MSNBC host and POLITICO columnist Joe Scarborough has a piece up today titled Paul Krugman vs. The World. It's about Paul Krugman's ostensibly contrarian views on the deficit and the national debt.
Here's how it's teased on the POLITICO homepage.
The article says: Paul Krugman favors running deeper deficits, but folks like the chief of the Council on Foreign Relations, Erskine Bowles, Scarborough himself, Mika Brzezinski, Steven Rattner, and former Joint Chief chairman Michael Mullen all disagree with Krugman.
Note that zero of the above people are "economists" let alone mainstream economists.
But actually there are plenty of economists and economically-literate minds who think that, to varying degrees, the deficit is not what we should be worrying about.
For Joe Scarborough's sake, here's a list of people. With each we've linked to comments they've made about their (lack of) worry about the deficit.
- Goldman chief economist Jan Hatzius
- Nomura economist Richard Koo
- Brad Delong
- Alan Blinder
- Martin Wolf
- Larry Summers
- James Galbraith
- Robert Reich
- Bruce Bartlett
- John Makin (a conservative AEI scholar with a new paper out today on the danger of overhyping deficit fears!)

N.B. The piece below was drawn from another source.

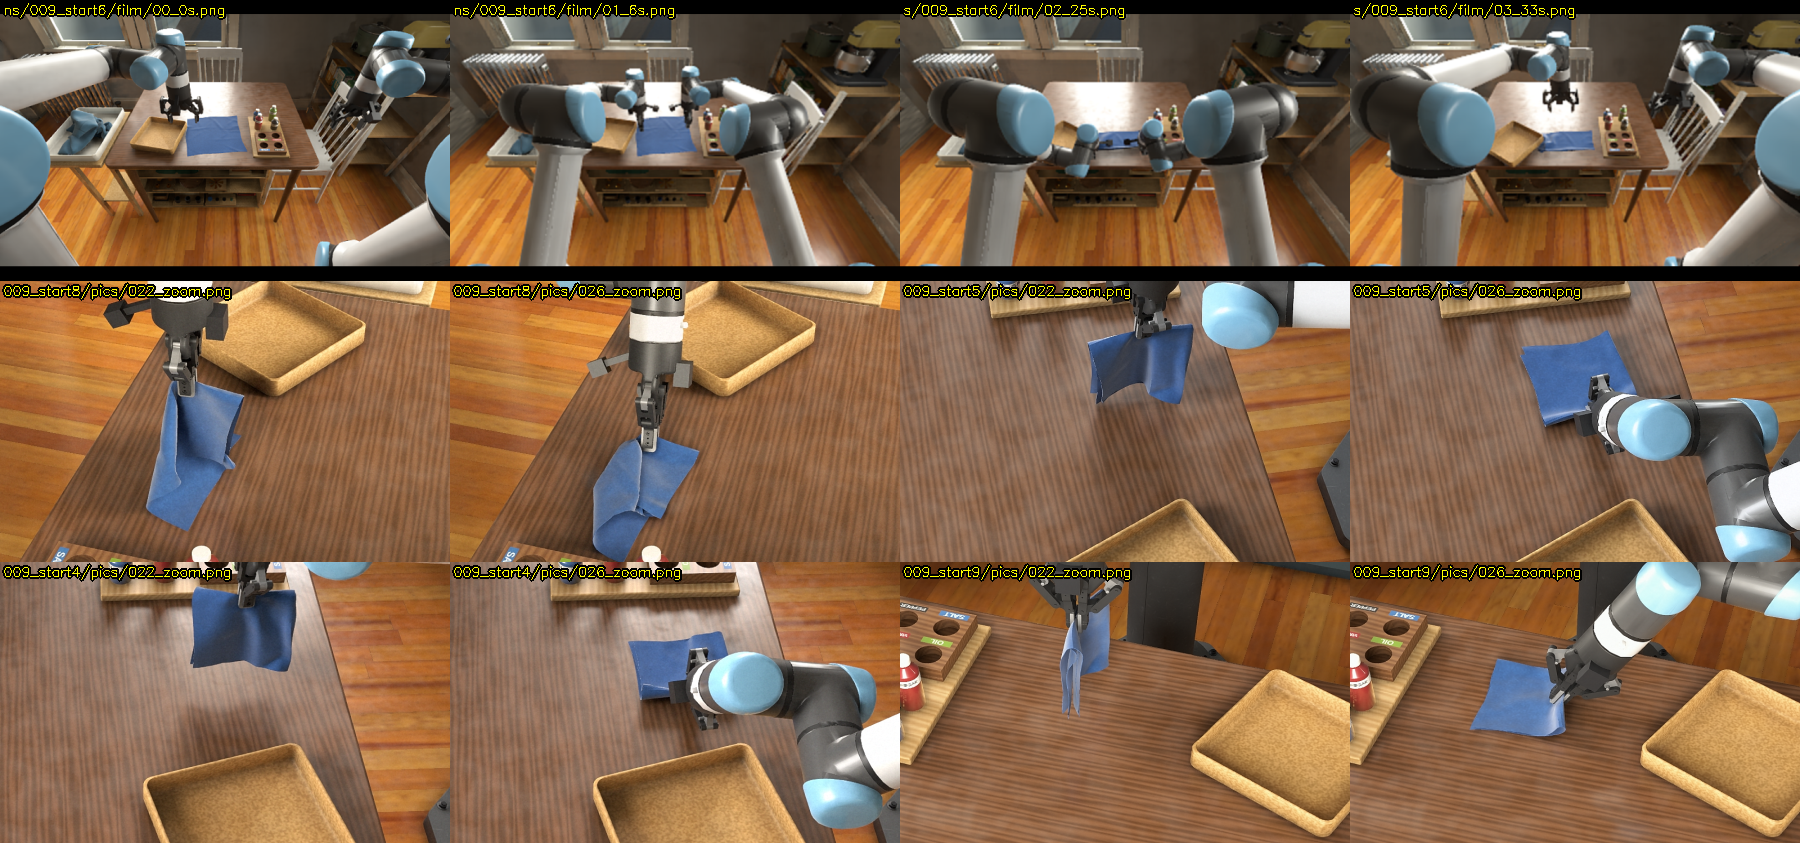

- Rep. Jerry Nadler (not an economist, but as knowledgeable on economics as anyone up on Scarborough's list).
Anyway, that was just a partial list, but one that covers conservatives, liberals, Wall Street economists, and former government officials.
Note that several of them, including Paul Krugman himself, do acknowledge long-term issues arising from health care costs, so even the idea that Krugman wants to do nothing is a falsehood.
The issue is not as one-sided as Scarborough believes.